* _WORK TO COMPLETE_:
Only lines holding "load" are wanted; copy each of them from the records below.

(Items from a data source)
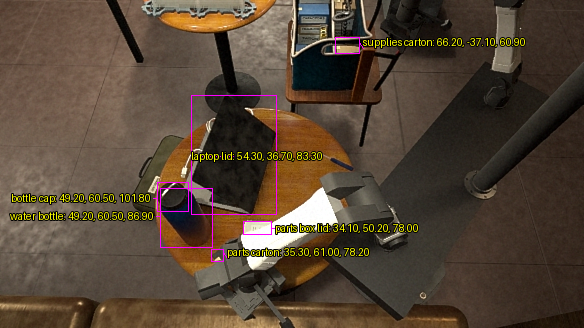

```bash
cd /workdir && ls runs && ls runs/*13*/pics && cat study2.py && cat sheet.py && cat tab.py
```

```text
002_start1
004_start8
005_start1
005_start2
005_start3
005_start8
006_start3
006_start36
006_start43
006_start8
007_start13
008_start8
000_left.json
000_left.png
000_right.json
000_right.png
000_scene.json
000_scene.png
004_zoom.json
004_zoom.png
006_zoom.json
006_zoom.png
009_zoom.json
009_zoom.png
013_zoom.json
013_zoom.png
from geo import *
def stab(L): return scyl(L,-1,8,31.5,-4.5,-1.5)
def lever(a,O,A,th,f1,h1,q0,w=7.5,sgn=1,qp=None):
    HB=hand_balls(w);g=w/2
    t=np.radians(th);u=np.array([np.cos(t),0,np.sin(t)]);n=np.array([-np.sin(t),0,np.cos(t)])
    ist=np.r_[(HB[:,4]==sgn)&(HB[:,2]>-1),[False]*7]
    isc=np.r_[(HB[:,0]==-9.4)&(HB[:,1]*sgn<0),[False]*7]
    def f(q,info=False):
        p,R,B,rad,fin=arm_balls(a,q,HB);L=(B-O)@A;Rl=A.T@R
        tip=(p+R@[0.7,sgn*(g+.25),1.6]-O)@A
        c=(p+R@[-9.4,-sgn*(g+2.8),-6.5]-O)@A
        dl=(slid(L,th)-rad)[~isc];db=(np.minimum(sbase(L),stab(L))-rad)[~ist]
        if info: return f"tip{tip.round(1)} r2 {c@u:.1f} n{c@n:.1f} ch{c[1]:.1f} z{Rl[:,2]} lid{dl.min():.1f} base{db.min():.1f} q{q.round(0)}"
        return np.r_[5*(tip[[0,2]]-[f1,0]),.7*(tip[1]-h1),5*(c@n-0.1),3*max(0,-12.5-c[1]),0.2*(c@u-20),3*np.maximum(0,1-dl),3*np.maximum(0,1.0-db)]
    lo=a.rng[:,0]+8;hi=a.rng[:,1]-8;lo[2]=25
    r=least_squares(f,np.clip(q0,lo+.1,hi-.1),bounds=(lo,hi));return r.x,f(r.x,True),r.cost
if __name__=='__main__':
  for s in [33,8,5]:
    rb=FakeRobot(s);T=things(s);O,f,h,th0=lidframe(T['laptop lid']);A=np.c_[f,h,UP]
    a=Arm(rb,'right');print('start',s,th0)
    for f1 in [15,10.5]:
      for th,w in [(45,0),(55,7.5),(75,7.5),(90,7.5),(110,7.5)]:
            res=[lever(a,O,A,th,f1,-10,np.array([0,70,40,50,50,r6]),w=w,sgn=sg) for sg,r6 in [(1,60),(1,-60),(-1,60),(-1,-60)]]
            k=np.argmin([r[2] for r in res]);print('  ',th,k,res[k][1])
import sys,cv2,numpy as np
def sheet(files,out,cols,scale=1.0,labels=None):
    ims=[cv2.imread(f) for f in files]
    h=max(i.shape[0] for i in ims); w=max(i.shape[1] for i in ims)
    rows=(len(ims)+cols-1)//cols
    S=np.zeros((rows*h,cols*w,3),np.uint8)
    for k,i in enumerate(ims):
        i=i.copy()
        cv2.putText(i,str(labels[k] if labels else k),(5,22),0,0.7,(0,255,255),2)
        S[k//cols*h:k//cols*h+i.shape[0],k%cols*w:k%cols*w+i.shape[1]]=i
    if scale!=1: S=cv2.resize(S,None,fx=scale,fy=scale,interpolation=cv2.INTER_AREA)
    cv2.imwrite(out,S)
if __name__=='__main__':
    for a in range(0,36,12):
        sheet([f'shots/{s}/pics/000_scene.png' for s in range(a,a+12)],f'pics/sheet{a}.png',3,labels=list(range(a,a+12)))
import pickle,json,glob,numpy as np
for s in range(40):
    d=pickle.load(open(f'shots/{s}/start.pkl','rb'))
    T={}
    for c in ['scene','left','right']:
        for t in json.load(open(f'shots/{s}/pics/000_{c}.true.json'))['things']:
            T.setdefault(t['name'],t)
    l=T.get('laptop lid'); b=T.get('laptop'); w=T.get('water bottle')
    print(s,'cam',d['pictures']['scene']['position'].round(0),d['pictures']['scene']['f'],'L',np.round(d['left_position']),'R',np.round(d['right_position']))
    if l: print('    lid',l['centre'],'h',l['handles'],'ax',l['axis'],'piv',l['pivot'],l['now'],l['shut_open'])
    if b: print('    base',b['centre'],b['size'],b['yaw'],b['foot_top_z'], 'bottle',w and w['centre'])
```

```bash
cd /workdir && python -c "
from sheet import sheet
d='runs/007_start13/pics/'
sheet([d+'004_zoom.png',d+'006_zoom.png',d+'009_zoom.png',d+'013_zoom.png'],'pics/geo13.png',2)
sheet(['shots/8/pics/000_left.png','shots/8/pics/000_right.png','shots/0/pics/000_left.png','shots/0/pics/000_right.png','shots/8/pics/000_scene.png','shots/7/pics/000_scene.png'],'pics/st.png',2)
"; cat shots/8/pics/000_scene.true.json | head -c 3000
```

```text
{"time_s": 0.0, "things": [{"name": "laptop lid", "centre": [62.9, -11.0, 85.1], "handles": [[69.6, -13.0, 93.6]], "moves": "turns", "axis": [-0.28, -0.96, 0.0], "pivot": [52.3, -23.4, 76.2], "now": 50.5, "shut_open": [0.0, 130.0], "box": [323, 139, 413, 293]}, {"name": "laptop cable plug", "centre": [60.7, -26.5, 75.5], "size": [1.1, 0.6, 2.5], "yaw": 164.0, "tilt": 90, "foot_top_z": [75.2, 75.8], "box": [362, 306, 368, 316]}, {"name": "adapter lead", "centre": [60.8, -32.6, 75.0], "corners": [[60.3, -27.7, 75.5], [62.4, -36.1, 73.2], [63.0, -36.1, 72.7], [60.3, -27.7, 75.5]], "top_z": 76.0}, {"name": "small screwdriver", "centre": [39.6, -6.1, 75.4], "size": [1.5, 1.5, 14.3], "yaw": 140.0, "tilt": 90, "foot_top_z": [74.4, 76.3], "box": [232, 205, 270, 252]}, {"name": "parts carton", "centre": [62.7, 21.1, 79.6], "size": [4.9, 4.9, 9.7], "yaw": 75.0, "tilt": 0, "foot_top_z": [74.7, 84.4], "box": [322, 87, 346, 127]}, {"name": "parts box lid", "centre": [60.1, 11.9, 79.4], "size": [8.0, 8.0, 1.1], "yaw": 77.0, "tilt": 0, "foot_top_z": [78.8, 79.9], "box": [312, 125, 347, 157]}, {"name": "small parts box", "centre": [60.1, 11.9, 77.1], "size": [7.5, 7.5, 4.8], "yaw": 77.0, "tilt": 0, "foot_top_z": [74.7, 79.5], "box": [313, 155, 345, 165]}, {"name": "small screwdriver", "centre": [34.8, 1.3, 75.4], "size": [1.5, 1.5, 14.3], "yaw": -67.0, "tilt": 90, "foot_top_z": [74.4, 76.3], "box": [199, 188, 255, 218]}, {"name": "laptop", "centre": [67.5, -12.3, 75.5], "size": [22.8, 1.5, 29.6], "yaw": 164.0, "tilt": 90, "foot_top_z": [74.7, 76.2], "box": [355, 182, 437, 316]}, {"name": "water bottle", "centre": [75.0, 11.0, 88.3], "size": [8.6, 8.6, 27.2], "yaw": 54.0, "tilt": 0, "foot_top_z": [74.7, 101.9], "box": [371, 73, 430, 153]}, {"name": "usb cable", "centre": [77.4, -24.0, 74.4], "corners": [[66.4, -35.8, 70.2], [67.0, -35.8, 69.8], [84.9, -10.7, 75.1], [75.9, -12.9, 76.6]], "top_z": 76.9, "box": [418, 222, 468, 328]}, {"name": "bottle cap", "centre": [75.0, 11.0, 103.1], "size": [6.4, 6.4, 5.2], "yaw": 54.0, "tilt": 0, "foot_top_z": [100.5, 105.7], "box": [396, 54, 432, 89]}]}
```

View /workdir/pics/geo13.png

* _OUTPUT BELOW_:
    d=pickle.load(open(f'shots/{s}/start.pkl','rb'))
        for t in json.load(open(f'shots/{s}/pics/000_{c}.true.json'))['things']:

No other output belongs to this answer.